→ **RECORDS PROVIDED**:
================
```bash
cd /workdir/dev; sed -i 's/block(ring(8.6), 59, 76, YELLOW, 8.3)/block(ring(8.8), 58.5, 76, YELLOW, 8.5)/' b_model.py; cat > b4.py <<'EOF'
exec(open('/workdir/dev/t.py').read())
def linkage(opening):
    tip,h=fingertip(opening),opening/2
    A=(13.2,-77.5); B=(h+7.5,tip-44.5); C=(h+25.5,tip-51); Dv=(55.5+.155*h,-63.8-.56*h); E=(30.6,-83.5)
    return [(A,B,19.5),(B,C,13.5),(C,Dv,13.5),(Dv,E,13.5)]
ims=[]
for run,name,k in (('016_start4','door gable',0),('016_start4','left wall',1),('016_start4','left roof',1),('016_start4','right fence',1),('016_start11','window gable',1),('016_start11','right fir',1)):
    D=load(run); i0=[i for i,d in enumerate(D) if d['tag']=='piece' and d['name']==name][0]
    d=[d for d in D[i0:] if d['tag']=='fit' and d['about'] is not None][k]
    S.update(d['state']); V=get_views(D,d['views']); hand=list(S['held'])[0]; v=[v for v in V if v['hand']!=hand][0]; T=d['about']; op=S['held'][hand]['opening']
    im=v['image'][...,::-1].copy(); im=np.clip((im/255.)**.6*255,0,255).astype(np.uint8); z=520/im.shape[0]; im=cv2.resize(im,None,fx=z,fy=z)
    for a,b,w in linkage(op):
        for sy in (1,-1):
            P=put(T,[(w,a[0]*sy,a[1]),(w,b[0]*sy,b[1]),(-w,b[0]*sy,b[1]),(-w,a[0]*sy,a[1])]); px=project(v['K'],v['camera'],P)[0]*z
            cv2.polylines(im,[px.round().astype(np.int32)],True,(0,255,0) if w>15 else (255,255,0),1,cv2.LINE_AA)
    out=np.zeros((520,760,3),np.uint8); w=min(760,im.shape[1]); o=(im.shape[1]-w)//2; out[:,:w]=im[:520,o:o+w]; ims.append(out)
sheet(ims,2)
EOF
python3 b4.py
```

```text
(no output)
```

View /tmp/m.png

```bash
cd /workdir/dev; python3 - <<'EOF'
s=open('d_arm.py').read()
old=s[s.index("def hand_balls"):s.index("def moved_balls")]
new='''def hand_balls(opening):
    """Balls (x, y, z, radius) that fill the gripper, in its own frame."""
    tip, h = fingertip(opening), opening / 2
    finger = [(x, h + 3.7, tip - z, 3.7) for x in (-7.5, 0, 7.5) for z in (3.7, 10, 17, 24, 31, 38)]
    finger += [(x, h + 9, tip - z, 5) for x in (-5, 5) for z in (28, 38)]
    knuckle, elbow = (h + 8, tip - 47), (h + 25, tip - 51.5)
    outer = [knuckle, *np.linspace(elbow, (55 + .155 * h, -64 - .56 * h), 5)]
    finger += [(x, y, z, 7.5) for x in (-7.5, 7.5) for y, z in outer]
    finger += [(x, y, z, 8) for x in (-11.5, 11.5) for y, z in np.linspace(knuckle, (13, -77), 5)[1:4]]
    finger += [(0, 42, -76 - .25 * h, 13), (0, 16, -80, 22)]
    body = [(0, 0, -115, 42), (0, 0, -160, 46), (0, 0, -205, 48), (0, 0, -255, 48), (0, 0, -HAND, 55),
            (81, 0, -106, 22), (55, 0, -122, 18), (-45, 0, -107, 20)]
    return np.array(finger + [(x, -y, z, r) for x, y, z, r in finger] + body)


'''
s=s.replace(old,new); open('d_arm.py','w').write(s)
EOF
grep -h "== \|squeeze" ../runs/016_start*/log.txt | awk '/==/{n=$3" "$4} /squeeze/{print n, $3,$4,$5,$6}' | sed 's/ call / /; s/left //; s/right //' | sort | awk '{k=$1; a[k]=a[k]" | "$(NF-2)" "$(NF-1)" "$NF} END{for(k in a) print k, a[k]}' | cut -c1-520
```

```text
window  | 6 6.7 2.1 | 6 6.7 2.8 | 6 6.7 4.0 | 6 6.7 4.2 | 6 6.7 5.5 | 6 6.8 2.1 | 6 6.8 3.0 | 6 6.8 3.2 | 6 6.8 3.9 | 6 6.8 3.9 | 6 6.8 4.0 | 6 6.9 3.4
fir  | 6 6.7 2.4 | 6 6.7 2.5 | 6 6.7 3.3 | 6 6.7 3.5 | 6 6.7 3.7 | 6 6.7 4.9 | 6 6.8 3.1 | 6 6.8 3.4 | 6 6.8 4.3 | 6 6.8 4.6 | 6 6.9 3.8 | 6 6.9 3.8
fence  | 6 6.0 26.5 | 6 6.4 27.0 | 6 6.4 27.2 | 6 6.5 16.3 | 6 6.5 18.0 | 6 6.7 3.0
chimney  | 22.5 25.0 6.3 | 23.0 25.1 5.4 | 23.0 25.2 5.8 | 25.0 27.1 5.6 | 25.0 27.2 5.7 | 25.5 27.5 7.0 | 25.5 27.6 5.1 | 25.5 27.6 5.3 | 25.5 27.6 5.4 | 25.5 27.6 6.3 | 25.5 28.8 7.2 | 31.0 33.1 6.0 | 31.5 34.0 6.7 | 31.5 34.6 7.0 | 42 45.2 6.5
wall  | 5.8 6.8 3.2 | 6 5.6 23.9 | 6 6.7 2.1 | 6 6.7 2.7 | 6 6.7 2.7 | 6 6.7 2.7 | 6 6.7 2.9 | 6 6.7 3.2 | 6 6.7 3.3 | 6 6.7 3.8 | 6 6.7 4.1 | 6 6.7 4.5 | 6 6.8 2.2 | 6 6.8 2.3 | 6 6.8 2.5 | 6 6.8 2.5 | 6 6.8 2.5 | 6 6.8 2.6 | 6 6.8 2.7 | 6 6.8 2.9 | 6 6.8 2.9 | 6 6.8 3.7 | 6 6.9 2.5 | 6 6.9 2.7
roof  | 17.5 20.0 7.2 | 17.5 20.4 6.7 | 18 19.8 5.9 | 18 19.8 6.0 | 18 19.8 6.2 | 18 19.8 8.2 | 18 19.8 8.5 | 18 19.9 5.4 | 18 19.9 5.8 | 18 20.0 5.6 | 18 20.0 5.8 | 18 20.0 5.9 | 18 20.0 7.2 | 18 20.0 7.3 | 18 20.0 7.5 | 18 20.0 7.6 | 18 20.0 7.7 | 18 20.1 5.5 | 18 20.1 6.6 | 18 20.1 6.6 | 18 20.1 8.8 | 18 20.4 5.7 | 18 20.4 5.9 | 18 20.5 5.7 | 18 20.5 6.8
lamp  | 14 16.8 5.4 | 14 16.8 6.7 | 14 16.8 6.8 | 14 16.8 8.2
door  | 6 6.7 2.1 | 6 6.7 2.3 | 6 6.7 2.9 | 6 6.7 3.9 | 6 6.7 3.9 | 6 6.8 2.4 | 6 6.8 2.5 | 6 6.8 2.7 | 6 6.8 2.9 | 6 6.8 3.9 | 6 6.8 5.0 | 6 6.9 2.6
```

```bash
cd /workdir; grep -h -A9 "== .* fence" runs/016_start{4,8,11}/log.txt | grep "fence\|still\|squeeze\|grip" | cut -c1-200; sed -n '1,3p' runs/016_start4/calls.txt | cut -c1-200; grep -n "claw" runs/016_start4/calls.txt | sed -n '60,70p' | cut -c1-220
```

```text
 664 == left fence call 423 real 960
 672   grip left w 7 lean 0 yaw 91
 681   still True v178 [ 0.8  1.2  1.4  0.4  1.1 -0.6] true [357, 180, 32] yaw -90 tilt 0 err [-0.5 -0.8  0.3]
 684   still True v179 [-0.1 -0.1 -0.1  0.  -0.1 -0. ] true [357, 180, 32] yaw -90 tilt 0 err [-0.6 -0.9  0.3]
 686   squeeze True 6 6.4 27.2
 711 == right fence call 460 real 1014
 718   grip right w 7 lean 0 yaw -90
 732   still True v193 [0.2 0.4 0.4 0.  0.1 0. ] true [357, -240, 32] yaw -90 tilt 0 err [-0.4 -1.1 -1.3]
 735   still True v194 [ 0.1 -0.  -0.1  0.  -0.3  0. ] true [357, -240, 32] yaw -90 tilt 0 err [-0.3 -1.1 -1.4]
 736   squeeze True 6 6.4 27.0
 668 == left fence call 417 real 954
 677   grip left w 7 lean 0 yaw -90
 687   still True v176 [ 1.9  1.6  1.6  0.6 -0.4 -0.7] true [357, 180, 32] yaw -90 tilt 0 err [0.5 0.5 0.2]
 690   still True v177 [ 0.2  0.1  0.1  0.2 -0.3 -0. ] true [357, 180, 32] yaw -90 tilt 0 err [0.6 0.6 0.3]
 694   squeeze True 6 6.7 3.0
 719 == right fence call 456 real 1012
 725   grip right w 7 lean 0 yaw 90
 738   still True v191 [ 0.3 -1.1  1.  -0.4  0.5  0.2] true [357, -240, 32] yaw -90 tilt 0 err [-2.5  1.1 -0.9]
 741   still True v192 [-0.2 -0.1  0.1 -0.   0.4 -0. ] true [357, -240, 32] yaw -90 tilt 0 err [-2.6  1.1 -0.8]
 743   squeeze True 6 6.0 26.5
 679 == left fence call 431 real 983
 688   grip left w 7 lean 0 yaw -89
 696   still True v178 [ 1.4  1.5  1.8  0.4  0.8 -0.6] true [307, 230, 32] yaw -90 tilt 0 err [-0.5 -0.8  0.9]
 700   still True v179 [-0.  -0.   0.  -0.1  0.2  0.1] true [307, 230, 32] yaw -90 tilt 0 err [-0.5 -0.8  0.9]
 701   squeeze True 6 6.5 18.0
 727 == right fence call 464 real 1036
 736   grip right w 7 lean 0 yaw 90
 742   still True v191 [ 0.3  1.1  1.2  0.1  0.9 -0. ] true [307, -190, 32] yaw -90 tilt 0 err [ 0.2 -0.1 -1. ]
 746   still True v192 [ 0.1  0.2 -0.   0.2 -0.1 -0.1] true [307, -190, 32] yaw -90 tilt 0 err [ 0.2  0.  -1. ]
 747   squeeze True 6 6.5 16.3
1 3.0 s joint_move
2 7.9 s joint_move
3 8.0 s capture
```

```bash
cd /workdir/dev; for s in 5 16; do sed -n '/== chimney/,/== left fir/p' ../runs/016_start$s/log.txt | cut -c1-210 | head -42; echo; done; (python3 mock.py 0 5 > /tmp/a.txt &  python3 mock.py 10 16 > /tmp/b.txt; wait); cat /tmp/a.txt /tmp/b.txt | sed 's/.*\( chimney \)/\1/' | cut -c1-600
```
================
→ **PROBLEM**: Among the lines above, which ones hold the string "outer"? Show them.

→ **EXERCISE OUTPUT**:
    outer = [knuckle, *np.linspace(elbow, (55 + .155 * h, -64 - .56 * h), 5)]
    finger += [(x, y, z, 7.5) for x in (-7.5, 7.5) for y, z in outer]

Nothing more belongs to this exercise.